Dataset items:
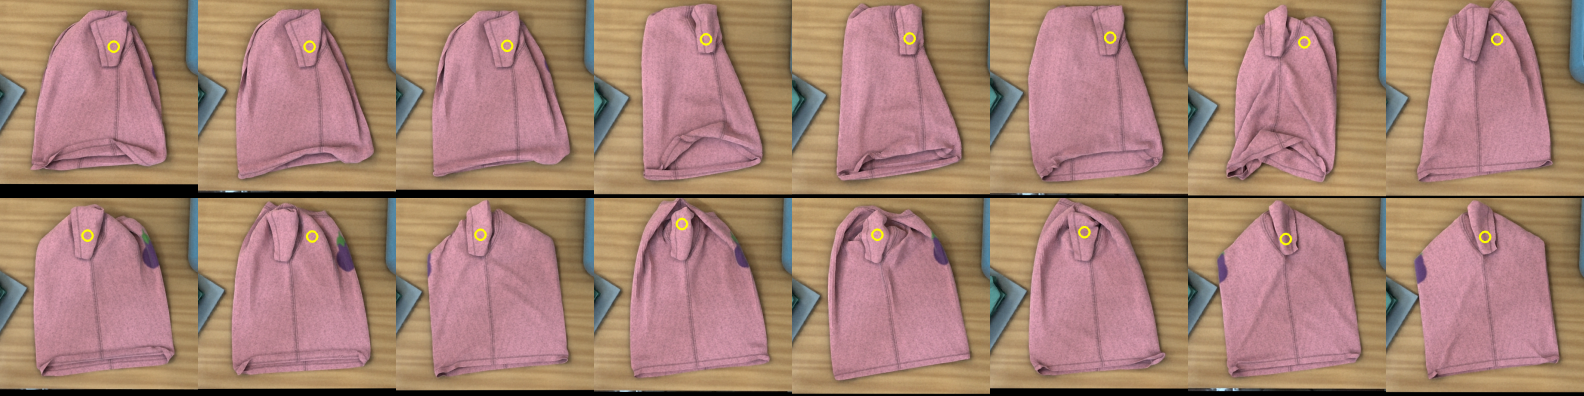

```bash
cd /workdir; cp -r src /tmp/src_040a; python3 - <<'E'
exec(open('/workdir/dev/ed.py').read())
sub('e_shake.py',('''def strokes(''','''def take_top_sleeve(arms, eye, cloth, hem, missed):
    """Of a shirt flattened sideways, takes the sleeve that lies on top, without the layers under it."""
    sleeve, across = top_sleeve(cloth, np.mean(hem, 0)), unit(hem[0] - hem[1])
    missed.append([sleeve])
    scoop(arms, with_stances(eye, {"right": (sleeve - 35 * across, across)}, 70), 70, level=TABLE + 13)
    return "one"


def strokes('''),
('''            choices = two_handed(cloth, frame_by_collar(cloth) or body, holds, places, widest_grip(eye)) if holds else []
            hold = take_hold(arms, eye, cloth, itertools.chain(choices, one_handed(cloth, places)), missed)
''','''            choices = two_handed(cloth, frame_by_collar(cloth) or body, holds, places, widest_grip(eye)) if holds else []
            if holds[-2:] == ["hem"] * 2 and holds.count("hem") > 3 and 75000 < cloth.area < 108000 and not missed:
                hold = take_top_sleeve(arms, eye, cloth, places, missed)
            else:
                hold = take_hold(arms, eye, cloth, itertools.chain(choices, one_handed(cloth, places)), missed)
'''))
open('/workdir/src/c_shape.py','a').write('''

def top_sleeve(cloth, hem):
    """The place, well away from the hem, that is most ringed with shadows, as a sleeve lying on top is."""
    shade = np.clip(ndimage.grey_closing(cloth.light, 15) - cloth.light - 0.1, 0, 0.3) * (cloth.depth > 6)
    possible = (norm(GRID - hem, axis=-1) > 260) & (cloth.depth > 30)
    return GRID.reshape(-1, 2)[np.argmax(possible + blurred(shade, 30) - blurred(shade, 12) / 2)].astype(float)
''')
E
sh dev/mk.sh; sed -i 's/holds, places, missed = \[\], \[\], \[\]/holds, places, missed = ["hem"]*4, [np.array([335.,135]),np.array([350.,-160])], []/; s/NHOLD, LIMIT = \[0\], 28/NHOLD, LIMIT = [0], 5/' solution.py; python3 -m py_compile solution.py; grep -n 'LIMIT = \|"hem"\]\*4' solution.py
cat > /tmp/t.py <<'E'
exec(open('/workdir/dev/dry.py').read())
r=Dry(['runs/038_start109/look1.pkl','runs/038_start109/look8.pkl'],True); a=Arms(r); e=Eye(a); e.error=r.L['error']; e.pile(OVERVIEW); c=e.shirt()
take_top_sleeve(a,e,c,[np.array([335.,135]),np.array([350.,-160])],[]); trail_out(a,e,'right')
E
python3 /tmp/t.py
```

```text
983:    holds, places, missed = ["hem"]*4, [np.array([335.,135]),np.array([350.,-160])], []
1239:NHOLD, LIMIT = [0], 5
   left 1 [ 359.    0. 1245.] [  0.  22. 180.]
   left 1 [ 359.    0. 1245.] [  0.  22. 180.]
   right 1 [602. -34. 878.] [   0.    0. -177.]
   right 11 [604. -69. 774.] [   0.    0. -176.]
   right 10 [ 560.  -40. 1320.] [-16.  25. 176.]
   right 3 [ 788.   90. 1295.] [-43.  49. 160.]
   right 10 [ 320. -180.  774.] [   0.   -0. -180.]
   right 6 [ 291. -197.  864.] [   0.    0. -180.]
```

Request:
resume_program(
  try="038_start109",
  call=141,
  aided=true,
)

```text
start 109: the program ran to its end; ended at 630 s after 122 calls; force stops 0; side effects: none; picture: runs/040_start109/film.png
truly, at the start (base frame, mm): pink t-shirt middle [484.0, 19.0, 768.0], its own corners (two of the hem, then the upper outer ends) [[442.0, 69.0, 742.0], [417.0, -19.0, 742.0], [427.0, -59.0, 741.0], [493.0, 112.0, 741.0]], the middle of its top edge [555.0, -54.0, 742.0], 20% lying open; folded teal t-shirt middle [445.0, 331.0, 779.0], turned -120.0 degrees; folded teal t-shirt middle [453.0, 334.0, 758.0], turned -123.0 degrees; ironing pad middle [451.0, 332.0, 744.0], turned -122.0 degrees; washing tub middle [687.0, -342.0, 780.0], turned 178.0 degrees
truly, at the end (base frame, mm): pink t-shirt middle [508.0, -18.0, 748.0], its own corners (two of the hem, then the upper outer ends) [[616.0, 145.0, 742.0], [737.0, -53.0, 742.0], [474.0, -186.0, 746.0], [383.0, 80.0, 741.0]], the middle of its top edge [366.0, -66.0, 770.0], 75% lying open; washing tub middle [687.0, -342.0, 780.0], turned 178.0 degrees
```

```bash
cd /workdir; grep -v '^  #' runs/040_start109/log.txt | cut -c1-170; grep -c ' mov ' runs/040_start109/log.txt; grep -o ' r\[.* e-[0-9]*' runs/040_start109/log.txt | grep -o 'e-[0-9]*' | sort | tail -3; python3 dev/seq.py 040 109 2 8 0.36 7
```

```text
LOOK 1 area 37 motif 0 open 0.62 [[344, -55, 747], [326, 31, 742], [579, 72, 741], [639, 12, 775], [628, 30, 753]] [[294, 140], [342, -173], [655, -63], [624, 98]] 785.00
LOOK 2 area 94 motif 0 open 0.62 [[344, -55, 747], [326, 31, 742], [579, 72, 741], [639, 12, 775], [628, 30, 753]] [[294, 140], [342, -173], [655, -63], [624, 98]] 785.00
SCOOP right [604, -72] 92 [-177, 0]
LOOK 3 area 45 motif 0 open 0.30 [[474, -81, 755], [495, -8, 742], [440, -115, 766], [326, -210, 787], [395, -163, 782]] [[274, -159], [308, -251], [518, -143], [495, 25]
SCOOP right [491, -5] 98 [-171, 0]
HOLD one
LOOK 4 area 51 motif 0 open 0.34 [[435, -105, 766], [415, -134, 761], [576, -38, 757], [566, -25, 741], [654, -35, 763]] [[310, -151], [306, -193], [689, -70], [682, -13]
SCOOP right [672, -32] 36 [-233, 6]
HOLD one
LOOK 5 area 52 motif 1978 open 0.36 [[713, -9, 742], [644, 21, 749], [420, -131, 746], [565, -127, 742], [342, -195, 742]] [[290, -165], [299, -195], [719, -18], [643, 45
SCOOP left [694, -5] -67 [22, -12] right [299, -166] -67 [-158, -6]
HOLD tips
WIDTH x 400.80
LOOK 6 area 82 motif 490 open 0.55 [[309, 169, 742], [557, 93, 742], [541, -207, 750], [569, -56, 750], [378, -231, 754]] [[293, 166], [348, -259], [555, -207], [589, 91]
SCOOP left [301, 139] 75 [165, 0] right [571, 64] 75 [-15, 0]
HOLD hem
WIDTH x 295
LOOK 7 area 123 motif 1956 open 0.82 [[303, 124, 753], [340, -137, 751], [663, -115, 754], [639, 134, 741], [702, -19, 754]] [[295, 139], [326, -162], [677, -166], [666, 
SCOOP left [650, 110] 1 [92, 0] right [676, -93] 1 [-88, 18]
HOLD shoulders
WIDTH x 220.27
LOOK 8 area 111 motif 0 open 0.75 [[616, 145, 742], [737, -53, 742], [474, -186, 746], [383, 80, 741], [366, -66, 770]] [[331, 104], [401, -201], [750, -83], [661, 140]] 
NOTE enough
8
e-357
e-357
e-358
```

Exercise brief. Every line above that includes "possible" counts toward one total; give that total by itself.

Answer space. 2